The London-based industrial property investor said pretax profit swung to a GBP636 million gain in 2024, from a loss of GBP263 million in the previous year.

On an adjusted basis, pretax profit climbed 15% to GBP470 million from GBP409 million in 2023. The primary difference between the adjusted and reported figures is the realised and unrealised portfolio property gains which are not included in the adjusted figures.

The company said net rental income grew 7.0% to GBP628 million from GBP587 million, due to 5.8% like-for-like rental growth and new developments.

The firm declared a final dividend of 20.20 pence, up 5.8% from 19.10 pence. The 2024 full-year dividend was 29.30 pence, an increase of 5.4% from 27.80 pence in 2023.

Segro gained GBP91 million in new headline rents during the period, compared to GBP88 million in 2023. Development completions added GBP37 million of potential new headline rent, at a yield on cost of 6.9%.

Looking ahead, the company said it is confident in its future growth prospects.

Segro said it has the potential to secure GBP173 million of additional rental income from its standing portfolio through capturing existing rent reversion and leasing vacant space.

It can deliver GBP422 million of new rent from development of its land bank, the company said.

Segro said conversations with occupiers have picked up pace in recent weeks, and it expects leasing and pre-letting activity to increase.

The company has developed "strong relationships with global data centre players" through its role in creating a hub of data centres in Slough, which it sees as an "exciting, high-growth opportunity".

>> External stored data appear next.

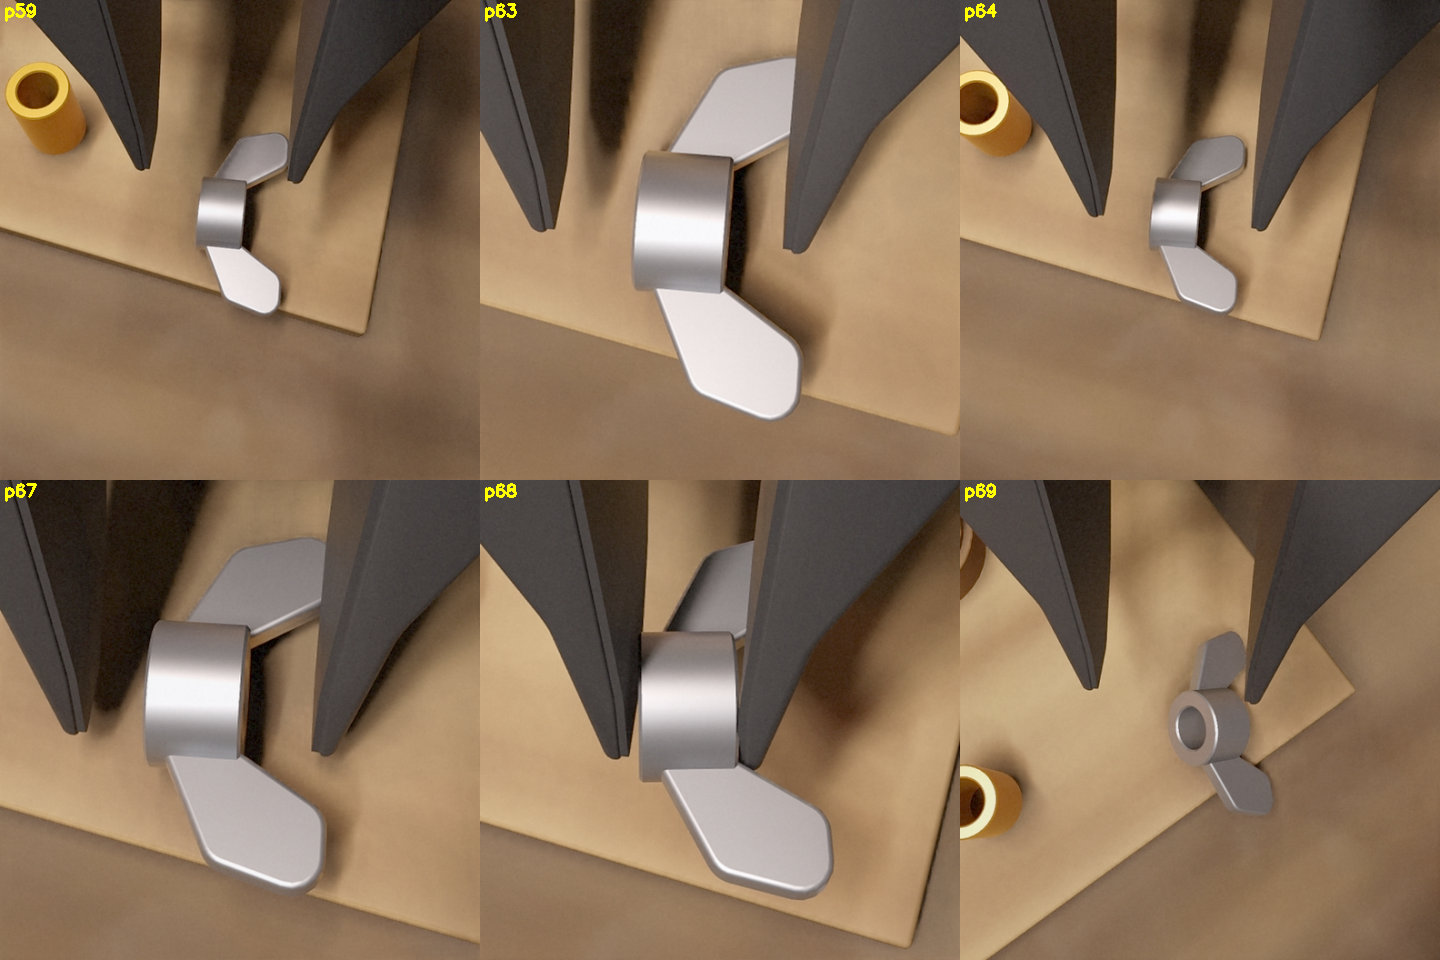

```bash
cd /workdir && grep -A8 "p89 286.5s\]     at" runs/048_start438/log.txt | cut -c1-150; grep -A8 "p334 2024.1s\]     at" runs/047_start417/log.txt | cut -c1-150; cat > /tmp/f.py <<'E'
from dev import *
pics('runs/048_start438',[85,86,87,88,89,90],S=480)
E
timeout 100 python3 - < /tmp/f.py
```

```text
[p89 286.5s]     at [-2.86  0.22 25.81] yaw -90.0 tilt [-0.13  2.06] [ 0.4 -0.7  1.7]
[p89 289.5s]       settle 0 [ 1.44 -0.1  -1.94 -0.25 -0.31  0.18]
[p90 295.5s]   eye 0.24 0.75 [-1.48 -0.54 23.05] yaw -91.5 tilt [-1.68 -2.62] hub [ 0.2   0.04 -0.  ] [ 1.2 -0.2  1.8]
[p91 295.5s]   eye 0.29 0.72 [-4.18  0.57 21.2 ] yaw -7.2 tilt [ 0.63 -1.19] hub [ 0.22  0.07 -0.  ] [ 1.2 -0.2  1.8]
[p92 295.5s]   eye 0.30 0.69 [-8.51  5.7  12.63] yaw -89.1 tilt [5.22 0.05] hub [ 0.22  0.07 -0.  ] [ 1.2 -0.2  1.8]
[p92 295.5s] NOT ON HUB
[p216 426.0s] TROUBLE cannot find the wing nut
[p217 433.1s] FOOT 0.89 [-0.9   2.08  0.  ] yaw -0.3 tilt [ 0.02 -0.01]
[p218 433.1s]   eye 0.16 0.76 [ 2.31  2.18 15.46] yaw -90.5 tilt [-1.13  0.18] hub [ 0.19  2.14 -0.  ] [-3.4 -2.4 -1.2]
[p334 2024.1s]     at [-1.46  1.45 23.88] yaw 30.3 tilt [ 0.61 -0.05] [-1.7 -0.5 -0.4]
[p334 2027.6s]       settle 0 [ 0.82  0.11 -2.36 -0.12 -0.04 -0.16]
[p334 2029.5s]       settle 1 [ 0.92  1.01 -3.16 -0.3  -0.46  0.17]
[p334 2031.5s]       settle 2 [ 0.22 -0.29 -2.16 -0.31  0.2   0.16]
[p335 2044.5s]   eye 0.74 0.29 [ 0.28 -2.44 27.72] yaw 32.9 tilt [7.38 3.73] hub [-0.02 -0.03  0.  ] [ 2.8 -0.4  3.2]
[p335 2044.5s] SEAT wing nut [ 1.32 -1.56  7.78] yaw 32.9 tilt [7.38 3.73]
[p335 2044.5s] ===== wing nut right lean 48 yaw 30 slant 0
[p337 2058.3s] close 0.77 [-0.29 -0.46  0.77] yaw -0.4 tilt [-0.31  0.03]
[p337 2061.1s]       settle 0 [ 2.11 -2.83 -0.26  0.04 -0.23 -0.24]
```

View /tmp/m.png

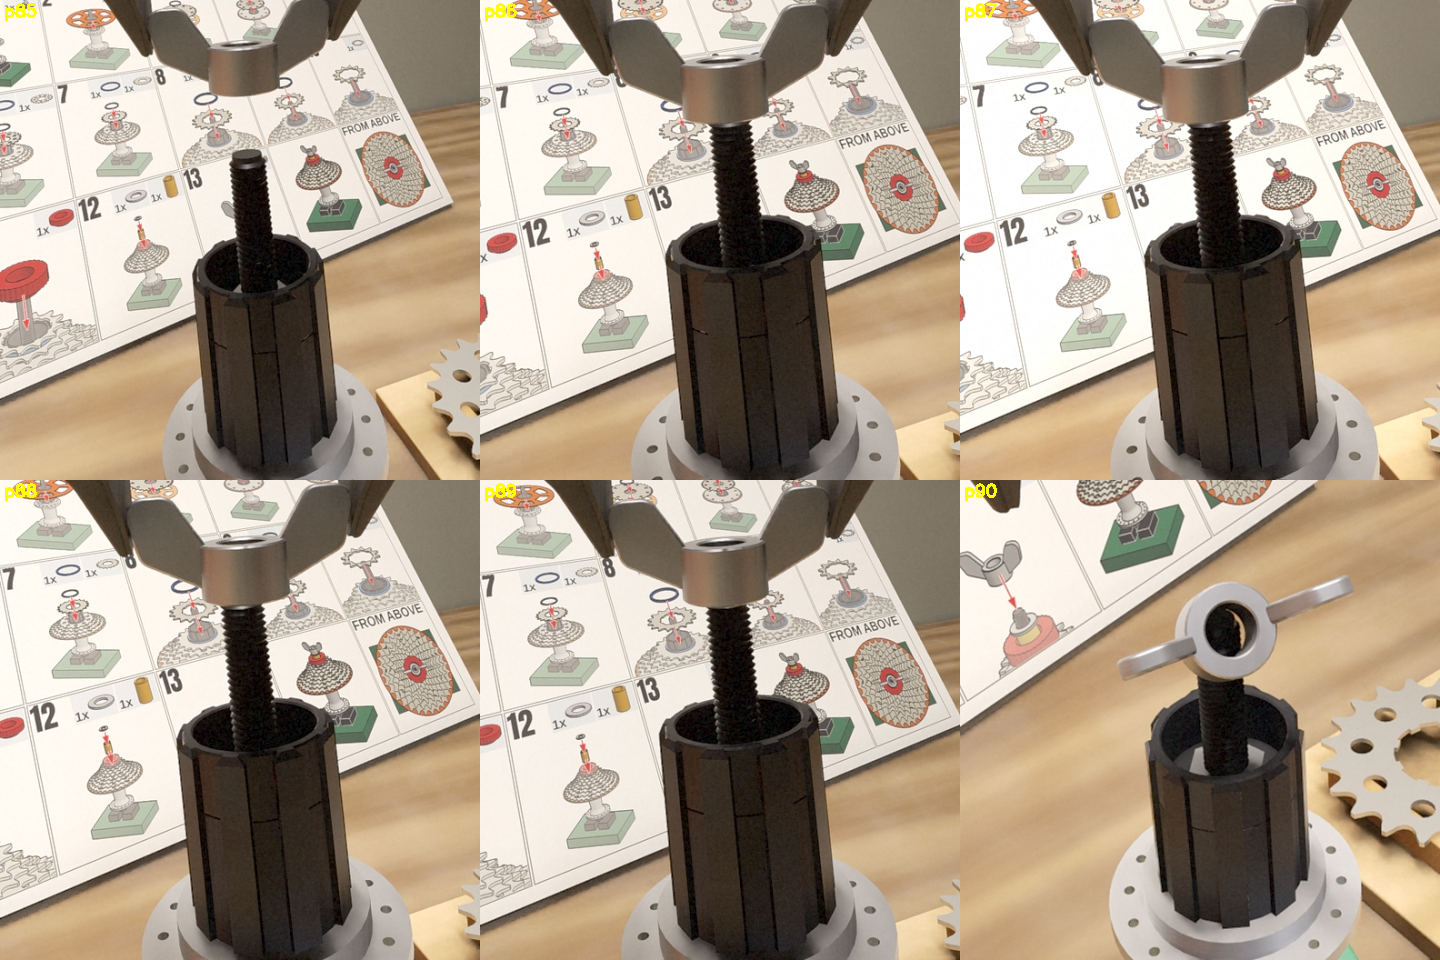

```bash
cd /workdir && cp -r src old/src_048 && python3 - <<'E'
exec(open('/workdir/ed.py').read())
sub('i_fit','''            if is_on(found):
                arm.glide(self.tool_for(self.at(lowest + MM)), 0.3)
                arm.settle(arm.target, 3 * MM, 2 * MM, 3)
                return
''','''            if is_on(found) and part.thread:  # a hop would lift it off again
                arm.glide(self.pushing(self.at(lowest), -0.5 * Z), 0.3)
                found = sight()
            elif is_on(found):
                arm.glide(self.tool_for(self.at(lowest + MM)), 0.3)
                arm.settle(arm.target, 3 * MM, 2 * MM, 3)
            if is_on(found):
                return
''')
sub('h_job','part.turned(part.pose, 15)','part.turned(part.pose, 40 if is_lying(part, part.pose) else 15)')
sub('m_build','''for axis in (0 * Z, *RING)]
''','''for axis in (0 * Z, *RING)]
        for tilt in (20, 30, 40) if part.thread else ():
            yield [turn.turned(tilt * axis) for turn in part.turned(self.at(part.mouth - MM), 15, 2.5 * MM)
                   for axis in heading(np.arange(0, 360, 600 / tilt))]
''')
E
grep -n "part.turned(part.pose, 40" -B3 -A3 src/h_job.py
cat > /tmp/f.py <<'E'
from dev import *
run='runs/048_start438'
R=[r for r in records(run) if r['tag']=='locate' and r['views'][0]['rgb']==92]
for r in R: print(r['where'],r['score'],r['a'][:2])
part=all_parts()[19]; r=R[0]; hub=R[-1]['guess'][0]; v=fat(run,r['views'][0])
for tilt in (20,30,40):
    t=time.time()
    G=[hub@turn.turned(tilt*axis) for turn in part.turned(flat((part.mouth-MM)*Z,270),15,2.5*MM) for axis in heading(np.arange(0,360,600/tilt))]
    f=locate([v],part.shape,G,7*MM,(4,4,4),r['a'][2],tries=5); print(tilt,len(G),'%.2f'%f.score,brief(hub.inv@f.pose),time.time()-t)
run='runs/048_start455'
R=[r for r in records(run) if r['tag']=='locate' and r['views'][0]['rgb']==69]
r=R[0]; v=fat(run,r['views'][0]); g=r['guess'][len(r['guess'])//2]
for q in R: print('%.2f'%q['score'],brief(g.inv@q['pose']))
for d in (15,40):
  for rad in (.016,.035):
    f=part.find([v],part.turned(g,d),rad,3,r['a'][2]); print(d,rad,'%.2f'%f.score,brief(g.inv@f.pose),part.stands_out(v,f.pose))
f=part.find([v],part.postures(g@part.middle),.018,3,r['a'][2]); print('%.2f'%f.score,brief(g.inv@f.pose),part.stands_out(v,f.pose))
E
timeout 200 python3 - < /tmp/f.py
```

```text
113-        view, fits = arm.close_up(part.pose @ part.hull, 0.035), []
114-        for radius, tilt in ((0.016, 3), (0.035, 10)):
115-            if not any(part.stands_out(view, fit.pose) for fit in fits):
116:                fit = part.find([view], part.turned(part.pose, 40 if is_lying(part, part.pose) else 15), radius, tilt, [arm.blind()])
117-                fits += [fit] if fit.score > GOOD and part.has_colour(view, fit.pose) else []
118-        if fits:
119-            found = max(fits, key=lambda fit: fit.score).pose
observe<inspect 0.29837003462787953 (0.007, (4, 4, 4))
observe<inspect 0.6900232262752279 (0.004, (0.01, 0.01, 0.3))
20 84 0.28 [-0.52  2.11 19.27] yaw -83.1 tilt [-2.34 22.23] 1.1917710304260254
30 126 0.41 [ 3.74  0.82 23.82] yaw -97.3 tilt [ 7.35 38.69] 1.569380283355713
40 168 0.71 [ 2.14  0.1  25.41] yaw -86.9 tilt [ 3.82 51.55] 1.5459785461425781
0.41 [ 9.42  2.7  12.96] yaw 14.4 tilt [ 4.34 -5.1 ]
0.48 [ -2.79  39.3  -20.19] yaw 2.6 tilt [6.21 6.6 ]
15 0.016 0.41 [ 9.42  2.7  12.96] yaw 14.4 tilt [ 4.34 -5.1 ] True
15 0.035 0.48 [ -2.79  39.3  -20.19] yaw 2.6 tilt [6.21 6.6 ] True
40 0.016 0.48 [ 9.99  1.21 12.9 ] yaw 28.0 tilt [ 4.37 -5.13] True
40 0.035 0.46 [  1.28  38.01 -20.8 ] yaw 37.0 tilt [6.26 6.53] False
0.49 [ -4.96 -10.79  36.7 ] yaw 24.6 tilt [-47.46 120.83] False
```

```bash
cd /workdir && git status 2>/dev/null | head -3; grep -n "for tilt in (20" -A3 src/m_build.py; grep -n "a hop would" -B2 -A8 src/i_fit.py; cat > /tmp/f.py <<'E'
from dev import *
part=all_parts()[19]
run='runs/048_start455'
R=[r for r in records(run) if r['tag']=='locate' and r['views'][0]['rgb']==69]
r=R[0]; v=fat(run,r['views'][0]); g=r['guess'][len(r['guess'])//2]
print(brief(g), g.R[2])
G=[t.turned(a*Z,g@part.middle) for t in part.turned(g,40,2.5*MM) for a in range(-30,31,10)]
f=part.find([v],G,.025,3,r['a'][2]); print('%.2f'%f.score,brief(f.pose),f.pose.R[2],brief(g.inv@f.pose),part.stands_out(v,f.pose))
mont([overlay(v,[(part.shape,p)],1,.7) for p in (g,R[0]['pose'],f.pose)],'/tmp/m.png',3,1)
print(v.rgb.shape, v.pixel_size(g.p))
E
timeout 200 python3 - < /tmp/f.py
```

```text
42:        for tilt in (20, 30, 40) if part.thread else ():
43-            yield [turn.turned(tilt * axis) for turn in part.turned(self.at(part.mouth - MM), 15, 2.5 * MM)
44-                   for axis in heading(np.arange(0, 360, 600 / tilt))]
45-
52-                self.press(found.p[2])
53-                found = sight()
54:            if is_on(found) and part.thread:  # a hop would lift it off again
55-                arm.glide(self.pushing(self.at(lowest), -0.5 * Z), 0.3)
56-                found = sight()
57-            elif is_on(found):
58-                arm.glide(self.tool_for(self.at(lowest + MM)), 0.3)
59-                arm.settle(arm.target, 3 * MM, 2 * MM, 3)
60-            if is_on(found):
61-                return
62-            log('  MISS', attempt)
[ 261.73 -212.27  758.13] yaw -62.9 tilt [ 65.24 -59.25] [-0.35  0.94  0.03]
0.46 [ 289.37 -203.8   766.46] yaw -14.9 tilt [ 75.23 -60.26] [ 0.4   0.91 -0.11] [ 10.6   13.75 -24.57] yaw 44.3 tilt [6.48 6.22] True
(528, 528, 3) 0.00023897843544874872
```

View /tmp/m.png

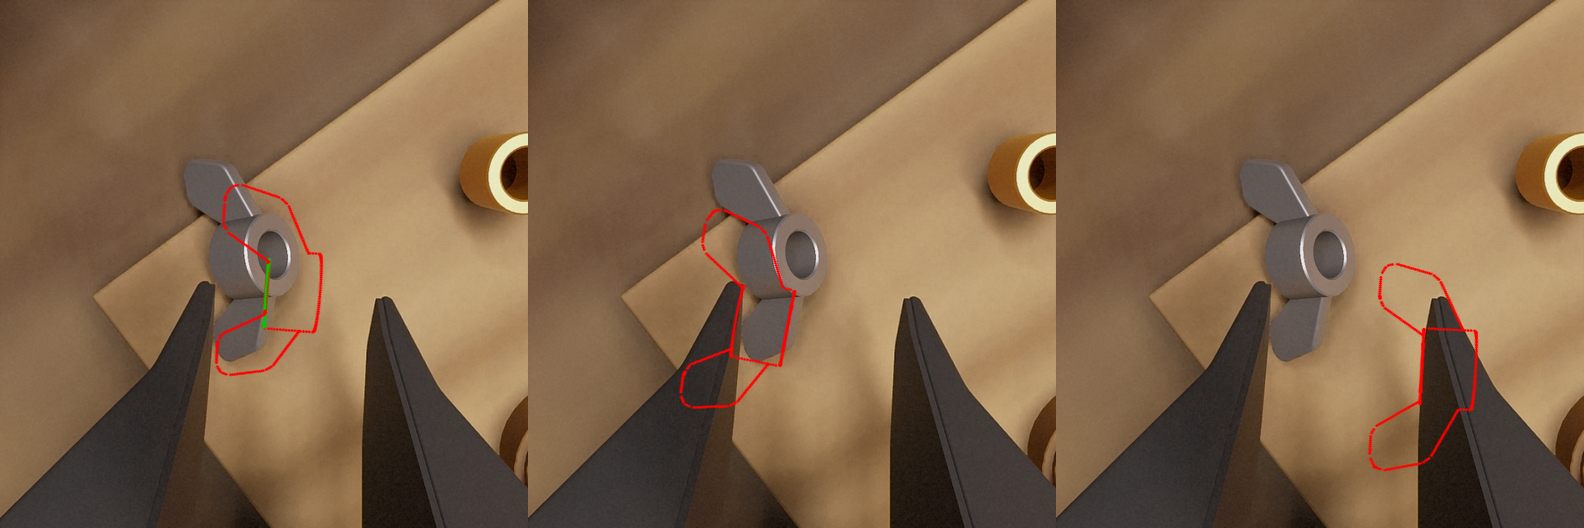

"Our business is therefore well-placed for further attractive, compounding growth in earnings and dividends in the years ahead, with significant additional value upside from our data centre pipeline," the company said.

Chief Executive David Sleath said: "We have created the largest data centre hub in Europe and are increasingly excited about the exceptional value creation opportunity from our pipeline of 2.3 gigawatt European data centre sites in core availability zones. We plan to pursue the most attractive risk-adjusted returns on each opportunity, including initially working with partners to develop fully-fitted data centres.

"We have strong conviction in the enduring structural trends that are driving occupier demand for our space. Our business, with its high-quality, well-located, urban-weighted portfolio, exceptional land bank and strong balance sheet is primed for further growth."

Segro shares were down 0.6% at 717.40 pence in London on Friday morning.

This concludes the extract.